Faster peritoneal membrane permeability has been reported associated with increased mortality, possibly due to ECW expansion [20]. Although faster transport status was associated with PD technique failure and increased mortality, this was in the era before APD cyclers and icodextrin [32]. Our study had a high proportion of patients prescribed icodextrin and APD cyclers, and yet we found that faster transport was still associated with increased SBP, ECW expansion and raised NTproBNP. Although APD cyclers allow faster transporters to achieve greater ultrafiltration, the shorter cycle dwell times result in a relative greater water transport through aquaporin channels compared to sodium removal by active Na/K ATPase transporters and Na co-transporters, so increasing the risk of sodium retention and systolic hypertension [33].

24-hour urine sodium has been used to estimate daily sodium intake particularly in patients with chronic kidney disease, on the basis that if patients are in neutral balance, then urinary sodium excretion should mirror dietary intake. However, this assumes that patients are in neutral balance and that 24-hour collections are both accurate and reliable. Dietary recall may also be inaccurate due to the increasing consumption of ready meals, and additions from pre-prepared sauces [34, 35]. As such we were unable to reliably estimate dietary sodium intake, and sodium balance in terms of dietary intake and urinary and peritoneal sodium removal.

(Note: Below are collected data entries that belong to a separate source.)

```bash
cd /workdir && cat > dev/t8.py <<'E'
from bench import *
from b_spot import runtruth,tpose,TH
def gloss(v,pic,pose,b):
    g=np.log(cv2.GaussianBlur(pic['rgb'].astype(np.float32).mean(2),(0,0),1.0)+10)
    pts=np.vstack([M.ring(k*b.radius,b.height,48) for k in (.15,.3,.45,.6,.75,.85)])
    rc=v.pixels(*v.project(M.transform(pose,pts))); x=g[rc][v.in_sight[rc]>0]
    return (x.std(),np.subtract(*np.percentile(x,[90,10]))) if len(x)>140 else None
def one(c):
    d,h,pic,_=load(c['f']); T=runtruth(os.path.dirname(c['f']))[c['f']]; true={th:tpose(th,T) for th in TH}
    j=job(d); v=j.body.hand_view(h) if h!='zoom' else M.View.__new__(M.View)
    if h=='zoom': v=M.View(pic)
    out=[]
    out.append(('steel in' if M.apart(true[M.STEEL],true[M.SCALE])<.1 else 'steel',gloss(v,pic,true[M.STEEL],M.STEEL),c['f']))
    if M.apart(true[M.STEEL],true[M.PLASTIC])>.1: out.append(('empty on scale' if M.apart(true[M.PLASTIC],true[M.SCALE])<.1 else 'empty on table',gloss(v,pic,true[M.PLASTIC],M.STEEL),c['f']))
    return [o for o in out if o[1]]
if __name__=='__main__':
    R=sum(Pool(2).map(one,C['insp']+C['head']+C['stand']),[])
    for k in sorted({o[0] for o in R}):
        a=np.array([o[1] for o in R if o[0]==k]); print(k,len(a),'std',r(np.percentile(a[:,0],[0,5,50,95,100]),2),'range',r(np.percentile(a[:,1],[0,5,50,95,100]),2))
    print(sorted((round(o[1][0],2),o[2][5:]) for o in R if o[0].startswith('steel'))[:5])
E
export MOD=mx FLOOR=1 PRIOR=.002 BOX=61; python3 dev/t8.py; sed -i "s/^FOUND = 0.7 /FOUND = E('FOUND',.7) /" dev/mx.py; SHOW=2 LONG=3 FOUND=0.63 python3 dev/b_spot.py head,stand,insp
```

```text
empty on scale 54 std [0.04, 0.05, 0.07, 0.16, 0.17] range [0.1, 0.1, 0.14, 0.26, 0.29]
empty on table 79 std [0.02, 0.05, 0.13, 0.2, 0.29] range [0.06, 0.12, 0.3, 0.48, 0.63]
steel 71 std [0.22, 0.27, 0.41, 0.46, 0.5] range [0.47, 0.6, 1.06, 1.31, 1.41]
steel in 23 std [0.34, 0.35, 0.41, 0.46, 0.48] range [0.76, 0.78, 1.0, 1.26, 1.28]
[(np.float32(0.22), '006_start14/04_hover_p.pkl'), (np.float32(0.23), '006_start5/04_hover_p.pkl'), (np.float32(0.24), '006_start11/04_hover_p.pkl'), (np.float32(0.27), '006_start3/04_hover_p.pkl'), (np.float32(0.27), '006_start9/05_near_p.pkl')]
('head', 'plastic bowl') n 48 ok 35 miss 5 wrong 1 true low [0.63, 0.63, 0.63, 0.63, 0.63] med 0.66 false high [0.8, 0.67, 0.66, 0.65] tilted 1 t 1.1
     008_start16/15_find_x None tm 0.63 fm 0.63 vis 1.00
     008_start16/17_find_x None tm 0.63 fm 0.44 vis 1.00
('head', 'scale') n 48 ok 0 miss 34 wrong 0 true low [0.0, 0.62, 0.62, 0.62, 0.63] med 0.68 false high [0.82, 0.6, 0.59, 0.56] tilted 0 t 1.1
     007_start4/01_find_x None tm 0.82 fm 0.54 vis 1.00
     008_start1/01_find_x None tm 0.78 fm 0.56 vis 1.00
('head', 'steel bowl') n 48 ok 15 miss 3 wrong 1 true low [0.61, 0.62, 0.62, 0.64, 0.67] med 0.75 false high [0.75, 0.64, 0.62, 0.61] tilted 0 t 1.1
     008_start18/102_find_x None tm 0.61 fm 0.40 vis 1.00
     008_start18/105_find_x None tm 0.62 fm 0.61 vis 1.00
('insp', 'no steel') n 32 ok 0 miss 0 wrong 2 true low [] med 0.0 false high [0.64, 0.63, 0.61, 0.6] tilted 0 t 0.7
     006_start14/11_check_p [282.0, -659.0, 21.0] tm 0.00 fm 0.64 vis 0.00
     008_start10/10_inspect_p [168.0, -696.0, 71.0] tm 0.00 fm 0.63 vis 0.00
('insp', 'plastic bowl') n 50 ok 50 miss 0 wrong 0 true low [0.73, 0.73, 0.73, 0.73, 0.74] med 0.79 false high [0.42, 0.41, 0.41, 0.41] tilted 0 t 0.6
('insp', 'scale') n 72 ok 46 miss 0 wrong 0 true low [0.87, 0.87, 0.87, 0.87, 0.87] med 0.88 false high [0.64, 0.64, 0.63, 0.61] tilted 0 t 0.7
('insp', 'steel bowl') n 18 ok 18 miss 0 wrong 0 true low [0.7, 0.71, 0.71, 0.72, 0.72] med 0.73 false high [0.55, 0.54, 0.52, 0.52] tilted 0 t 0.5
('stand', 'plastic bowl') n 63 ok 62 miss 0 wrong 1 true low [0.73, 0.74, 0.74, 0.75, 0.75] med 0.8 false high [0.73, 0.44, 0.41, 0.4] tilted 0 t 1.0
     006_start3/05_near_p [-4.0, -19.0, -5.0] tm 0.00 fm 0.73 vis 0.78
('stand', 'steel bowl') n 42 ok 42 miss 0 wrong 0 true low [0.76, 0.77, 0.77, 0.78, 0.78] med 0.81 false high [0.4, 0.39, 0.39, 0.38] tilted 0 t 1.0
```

Previous studies have demonstrated that reduced sodium intake led to a significantly lower blood pressure in PD patients [9]. On the other hand one study reported that patients with faster transport had lower peritoneal sodium losses and higher SBP [32]. This is most likely due to our incident patients having greater dietary sodium intake, whereas in the study from Turkey of prevalent patients, using only glucose dialysates, failure to achieve adequate peritoneal sodium removal led to increased SBP and volume overload. As our patients with greater sodium losses had greater muscle mass, suggesting greater sodium intake in keeping with previous studies reporting greater survival for those patients with the highest sodium removal [36], and greater mortality for those with lowest dietary sodium intake [37].

Our study was a cross sectional observational study in an incident cohortand as such we cannot attribute causality as to which factors increase SBP, but provide hypotheses which require testing. However the association with increased NTproBNP and ECW is suggestive that increased blood pressure was volume related, particularly when considering that our faster peritoneal transporters have higher SBP, NT-proBNP and ECW.

Our study of PD patients in the modern era of APD cyclers and icodextrin supports earlier reports that SBP in PD patients is associated with faster peritoneal transport, which is a risk factor for increased ECW and sodium retention. In our incident cohort this increased blood pressure has a volume component most likely due to increased dietary sodium intake as suggested by greater total peritoneal and urinary sodium losses, whereas in prevalent cohorts volume dependent hypertension may follow failure to achieve adequate peritoneal ultrafiltration and sodium removal [32]. Our study supports and association between ECW expansion and SBP.